Le transfert, qu’est-ce que c’est ? A quoi ça sert ?

Le transfert, qu'est-ce que c'est ? A quoi ça sert ?

Ce mystérieux transfert, ce mot à la mode dans le milieu psy, parfois incompris, souvent galvaudé, que signifie-t-il exactement ?

Indispensable dans la relation thérapeutique, inévitable, le transfert est un levier puissant de mise au travail mais aussi une source de nombreuses résistances. Et même s’il existe dans toute relation humaine, il prend dans le cadre de nos consultations une importance spécifique et majeure. Voyons donc comment ce mystérieux transfert est bien au cœur du processus thérapeutique, mais aussi comment, pour le psychologue, il s’agira de trouver en la matière la « juste place » thérapeutique.

Un sujet supposé savoir

Pour le névrosé, le thérapeute sait, il connait les réponses, il détient la clé de ses impasses, il est un « sujet supposé savoir ». Le transfert, c’est bien cette demande éperdue qui s’adresse au thérapeute et qui attend de lui le salut espéré. Cette certitude lui permet ainsi une exploration psychique de son propre savoir inconscient, comme un leurre qui, tel un catalyseur, permettra que « quelque chose se passe » pour le patient.

Une réactualisation des désirs

Cette relation singulière, ces rencontres répétées et cadrées, vont être pour le patient l’occasion de rejouer d’autres relations, d’autres tranches de vie, qui permettront alors de revivre, d’analyser, de comprendre des mécanismes singuliers et subjectifs des modes relationnels entretenus jusqu’alors. Le transfert est précisément cette réactualisation relationnelle, avec les ressentis qui l’accompagnent, dans une conscientisation qui permet leur mise au travail.
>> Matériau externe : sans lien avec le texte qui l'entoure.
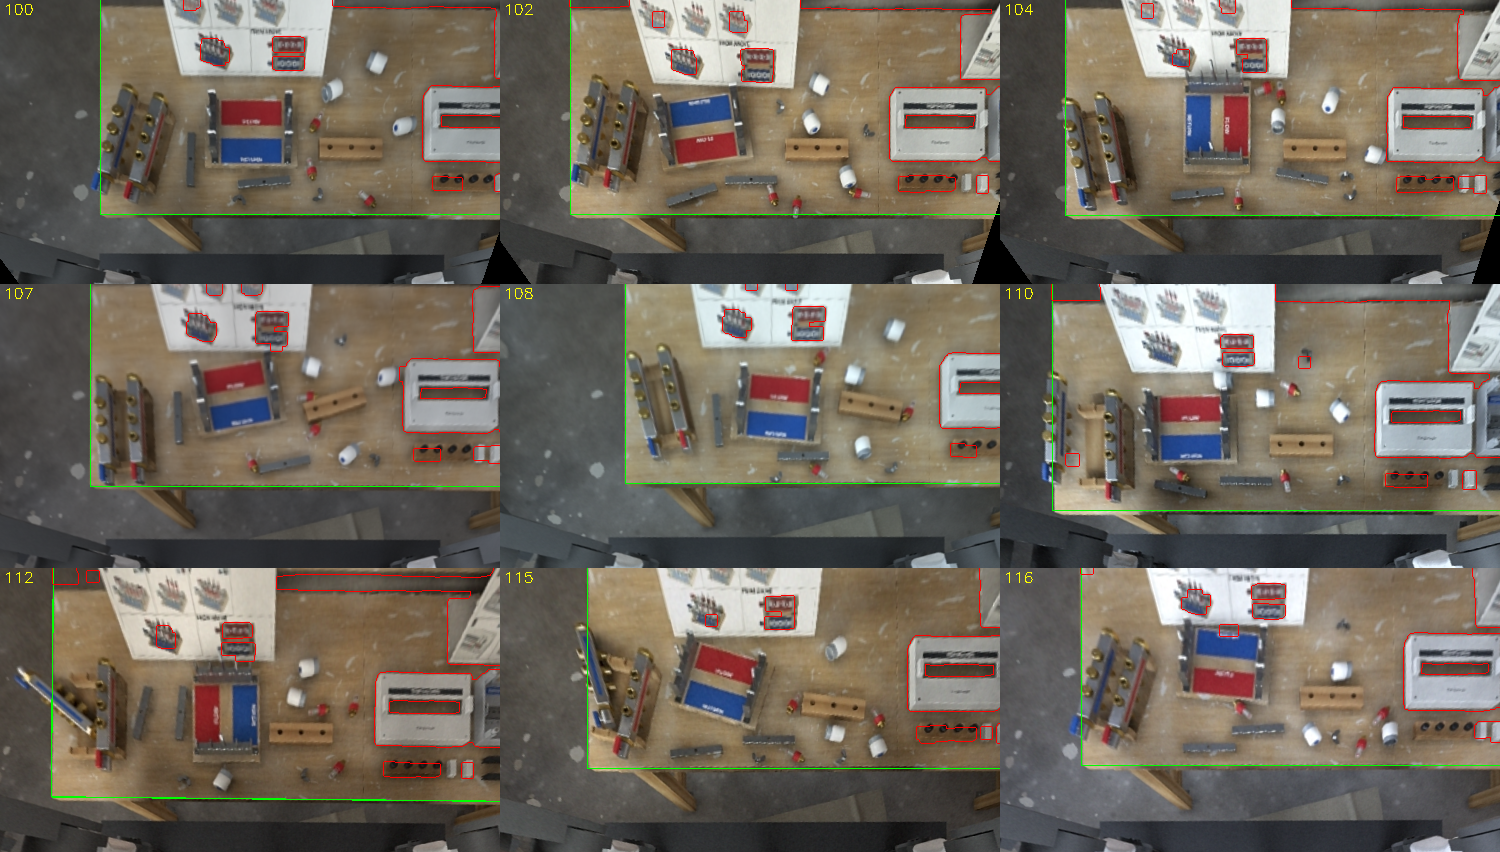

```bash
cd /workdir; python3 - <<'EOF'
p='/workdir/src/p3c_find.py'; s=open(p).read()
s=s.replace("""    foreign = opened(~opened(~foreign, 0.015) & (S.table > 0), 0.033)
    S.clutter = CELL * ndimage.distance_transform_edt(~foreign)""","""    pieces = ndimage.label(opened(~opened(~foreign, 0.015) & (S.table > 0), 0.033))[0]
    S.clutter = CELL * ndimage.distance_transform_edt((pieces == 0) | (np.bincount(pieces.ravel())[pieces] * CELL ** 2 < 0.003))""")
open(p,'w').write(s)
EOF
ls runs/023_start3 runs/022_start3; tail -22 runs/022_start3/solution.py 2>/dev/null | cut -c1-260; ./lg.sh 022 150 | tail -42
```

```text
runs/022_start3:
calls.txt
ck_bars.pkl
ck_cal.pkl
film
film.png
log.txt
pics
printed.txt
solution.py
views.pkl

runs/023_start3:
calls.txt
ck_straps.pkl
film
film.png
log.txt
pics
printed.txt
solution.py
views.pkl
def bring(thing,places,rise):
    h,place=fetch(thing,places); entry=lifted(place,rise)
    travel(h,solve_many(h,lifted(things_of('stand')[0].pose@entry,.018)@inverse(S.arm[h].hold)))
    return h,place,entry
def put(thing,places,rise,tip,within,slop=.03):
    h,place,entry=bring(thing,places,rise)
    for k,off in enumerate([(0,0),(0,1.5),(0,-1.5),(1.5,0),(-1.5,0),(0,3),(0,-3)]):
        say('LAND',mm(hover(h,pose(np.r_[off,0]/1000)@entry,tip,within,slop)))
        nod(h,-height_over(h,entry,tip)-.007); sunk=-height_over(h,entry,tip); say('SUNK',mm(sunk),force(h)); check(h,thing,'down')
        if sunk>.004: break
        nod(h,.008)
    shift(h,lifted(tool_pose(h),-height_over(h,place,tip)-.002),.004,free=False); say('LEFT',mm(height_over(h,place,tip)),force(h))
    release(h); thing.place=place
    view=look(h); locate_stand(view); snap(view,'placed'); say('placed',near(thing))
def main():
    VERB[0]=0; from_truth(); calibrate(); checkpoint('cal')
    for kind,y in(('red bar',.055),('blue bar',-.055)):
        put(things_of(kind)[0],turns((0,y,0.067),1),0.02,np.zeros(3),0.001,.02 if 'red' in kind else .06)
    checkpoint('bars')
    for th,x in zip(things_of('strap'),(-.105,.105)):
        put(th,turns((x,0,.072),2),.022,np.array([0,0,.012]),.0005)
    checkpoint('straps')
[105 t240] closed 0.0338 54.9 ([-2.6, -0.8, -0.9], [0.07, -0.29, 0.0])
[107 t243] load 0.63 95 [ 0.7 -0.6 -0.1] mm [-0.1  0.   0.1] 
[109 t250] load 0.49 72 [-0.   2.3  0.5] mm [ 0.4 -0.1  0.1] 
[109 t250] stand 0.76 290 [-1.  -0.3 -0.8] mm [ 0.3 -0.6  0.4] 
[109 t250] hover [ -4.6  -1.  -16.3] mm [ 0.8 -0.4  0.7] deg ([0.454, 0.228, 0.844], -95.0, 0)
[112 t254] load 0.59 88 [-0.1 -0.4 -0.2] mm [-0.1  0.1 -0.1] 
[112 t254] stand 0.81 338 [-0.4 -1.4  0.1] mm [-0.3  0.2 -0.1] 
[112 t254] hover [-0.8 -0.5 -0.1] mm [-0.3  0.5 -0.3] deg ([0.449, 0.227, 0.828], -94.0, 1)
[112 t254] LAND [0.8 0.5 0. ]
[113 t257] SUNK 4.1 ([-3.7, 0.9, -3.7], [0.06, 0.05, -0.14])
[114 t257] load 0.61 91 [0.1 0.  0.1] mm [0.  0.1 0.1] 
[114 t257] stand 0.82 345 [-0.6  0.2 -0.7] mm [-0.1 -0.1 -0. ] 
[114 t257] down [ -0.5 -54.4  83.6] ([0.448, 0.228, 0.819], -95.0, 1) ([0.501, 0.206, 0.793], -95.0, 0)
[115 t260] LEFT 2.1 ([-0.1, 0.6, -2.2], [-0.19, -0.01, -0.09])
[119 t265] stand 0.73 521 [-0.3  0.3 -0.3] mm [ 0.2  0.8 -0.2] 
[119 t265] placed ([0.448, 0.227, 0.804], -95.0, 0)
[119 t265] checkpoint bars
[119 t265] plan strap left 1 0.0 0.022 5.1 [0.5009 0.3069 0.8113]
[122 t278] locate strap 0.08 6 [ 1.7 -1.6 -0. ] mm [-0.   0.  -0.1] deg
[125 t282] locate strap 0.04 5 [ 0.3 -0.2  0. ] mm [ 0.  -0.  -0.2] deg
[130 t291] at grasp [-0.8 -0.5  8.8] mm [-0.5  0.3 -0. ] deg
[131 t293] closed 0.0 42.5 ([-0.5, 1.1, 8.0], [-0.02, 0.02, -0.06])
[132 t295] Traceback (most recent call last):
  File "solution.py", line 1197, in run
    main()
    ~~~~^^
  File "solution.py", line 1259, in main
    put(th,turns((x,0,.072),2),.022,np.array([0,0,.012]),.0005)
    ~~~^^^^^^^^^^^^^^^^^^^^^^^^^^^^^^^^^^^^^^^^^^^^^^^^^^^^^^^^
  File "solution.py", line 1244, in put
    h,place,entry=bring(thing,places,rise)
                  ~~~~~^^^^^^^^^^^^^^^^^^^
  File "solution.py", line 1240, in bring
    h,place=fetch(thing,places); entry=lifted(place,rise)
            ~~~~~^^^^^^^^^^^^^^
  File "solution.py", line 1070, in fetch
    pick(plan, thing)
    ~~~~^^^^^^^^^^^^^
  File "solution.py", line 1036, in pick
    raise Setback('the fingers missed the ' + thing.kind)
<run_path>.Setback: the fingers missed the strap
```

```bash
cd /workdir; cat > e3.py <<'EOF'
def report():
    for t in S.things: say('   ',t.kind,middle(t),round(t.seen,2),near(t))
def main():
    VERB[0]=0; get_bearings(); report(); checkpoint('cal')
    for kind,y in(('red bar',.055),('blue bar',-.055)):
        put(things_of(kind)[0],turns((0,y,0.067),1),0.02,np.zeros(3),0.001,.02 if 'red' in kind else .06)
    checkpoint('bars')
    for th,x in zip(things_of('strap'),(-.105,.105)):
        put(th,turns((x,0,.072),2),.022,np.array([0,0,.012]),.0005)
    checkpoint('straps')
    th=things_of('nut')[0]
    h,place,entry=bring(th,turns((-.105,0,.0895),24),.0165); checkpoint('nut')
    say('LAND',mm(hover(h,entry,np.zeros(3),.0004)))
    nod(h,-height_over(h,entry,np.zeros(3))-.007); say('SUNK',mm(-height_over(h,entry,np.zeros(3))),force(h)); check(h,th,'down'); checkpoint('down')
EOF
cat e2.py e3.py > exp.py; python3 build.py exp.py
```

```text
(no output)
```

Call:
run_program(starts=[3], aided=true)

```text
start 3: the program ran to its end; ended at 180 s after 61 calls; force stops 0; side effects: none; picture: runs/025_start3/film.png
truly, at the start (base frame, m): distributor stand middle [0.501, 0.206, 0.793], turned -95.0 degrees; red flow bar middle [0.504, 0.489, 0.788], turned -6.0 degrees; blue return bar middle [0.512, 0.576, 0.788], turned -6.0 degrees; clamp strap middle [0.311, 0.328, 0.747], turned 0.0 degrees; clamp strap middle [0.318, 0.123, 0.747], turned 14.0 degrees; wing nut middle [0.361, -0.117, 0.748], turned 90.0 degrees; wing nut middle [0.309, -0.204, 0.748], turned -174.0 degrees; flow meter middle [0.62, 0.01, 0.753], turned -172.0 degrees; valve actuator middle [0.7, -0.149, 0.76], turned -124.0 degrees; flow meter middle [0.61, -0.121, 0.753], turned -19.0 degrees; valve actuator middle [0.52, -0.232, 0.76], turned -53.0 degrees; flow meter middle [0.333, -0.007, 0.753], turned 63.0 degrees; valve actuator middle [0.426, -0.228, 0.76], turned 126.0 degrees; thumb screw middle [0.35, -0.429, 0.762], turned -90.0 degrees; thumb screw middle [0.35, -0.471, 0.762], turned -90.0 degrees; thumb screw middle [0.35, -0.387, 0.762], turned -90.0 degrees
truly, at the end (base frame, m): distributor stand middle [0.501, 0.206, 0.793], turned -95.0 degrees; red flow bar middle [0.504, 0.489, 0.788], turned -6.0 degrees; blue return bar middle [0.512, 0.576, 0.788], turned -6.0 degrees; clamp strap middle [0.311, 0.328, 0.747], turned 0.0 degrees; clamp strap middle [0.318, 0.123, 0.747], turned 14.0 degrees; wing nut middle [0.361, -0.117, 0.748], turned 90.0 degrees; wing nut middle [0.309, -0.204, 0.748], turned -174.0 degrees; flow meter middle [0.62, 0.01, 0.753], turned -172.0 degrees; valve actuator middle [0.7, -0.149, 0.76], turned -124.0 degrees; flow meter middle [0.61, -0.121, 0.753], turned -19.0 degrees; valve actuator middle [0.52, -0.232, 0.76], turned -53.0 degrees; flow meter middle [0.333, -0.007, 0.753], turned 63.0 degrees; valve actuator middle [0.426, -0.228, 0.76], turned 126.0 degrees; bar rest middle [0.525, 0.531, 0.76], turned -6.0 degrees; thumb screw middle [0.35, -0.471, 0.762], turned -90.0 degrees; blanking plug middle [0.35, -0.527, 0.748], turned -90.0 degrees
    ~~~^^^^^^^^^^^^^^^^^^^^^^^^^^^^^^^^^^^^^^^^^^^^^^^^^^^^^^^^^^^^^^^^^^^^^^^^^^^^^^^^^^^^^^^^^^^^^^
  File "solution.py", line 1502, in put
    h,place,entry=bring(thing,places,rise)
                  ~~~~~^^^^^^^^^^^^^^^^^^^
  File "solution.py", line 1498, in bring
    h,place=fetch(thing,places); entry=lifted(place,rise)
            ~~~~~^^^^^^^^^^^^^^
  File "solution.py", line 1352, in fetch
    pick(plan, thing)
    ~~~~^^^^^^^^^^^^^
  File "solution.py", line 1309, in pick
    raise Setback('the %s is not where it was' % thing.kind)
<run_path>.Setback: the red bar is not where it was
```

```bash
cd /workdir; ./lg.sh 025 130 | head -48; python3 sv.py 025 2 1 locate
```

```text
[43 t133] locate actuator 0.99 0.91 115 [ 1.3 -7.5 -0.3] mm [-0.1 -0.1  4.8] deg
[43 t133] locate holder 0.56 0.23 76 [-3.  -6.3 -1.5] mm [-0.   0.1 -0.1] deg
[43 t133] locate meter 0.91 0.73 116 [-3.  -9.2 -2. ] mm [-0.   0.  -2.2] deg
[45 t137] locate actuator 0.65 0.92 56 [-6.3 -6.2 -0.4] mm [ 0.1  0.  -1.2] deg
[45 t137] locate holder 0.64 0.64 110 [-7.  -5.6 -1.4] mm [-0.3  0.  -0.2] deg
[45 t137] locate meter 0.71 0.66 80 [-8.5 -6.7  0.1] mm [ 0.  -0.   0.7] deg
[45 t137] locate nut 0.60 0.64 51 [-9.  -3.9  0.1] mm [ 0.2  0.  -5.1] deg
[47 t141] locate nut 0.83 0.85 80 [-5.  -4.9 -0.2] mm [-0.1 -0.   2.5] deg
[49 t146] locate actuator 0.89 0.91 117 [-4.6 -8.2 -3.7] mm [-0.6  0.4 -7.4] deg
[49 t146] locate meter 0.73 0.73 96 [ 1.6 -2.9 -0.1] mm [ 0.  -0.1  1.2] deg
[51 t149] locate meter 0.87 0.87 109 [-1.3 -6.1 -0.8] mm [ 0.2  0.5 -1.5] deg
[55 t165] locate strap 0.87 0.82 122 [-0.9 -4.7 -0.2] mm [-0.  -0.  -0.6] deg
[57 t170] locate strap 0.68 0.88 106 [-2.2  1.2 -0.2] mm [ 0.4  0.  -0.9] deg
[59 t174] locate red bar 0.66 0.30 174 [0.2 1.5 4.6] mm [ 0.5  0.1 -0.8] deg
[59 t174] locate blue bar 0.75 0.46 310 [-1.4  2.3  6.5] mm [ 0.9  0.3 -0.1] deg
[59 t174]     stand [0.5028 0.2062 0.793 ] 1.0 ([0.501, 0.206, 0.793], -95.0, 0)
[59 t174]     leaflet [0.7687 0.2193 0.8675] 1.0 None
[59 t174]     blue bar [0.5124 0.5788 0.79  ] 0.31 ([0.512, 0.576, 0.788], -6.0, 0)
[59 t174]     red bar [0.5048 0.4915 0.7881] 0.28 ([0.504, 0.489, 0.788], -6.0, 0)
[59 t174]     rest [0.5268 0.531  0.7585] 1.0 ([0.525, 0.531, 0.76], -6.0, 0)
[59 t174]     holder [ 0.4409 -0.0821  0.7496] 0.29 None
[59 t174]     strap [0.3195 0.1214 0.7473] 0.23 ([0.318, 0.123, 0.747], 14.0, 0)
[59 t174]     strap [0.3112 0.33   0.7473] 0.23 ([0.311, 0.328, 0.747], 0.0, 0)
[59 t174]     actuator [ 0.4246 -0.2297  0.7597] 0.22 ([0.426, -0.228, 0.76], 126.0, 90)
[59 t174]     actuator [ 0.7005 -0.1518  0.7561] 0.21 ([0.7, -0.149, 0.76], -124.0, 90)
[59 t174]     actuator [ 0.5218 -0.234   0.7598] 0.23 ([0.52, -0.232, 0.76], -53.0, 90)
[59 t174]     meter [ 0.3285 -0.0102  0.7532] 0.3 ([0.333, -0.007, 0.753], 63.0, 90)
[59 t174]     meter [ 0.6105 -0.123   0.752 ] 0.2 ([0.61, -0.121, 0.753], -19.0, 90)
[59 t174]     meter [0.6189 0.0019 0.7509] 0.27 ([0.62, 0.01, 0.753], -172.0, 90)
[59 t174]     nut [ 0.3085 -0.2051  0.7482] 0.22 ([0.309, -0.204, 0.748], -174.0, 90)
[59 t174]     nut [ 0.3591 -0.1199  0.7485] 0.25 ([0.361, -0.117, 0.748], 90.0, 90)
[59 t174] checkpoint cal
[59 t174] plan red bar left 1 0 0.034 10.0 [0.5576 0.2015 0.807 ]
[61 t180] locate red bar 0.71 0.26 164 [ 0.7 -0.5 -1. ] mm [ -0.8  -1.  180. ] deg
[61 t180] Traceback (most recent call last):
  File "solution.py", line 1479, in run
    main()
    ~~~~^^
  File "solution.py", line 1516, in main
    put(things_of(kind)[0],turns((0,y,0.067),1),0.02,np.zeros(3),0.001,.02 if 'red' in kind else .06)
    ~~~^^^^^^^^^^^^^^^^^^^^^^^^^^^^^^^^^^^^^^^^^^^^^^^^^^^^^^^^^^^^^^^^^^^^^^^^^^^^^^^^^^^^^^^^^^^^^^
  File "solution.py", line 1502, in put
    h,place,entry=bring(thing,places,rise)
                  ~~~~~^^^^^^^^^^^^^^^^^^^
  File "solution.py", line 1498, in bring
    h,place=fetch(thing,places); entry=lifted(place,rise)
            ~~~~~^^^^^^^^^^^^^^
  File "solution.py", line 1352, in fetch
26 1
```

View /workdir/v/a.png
Des résistances qui se font voir

Le patient va donc revivre, avec son thérapeute, des mécanismes inconscients qui vont alors être nommés, mis en mots, partagés et élaborés en séance. S’ensuit la possibilité de se décaler par rapport à ces solutions de toujours pour construire, peu à peu, un autre éclairage, une autre manière de penser son rapport à soi et à l’autre. Mais ce transfert pourra aussi être l’occasion de résistances massives, entravant cette levée de refoulé, bloquant dans l’ici et maintenant de la séance ce qui concerne finalement une question à la fois plus vaste et plus ancienne.

Une illusion qui se détache

Se dégager de cette certitude que le savoir est chez son thérapeute est finalement une visée importante du travail thérapeutique. Mais pour que le patient se libère de cette illusion, celle qu’un autre, en l’occurrence son « psy », connait les réponses et sait quelle décision prendre, pour qu’il se dégage de cette croyance première et qu’il reprenne une place de sujet, le thérapeute lui aussi doit « nettoyer son écran » et offrir à son patient un espace de mise au travail dans lequel ses propres ressentis sont suffisamment conscientisés pour ne pas perturber le travail de son patient.  

Pour conclure

Finalement, pour le thérapeute, il est question de trouver la juste distance. Le premier écueil serait effectivement de vivre une réponse émotionnelle non maîtrisée qui viendrait alors empêcher l’écoute thérapeutique et la curiosité clinique. L’autre serait de se priver d’un ressenti qui peut pourtant constituer un outil puissant du travail thérapeutique. Entre les deux se dessine la juste place thérapeutique.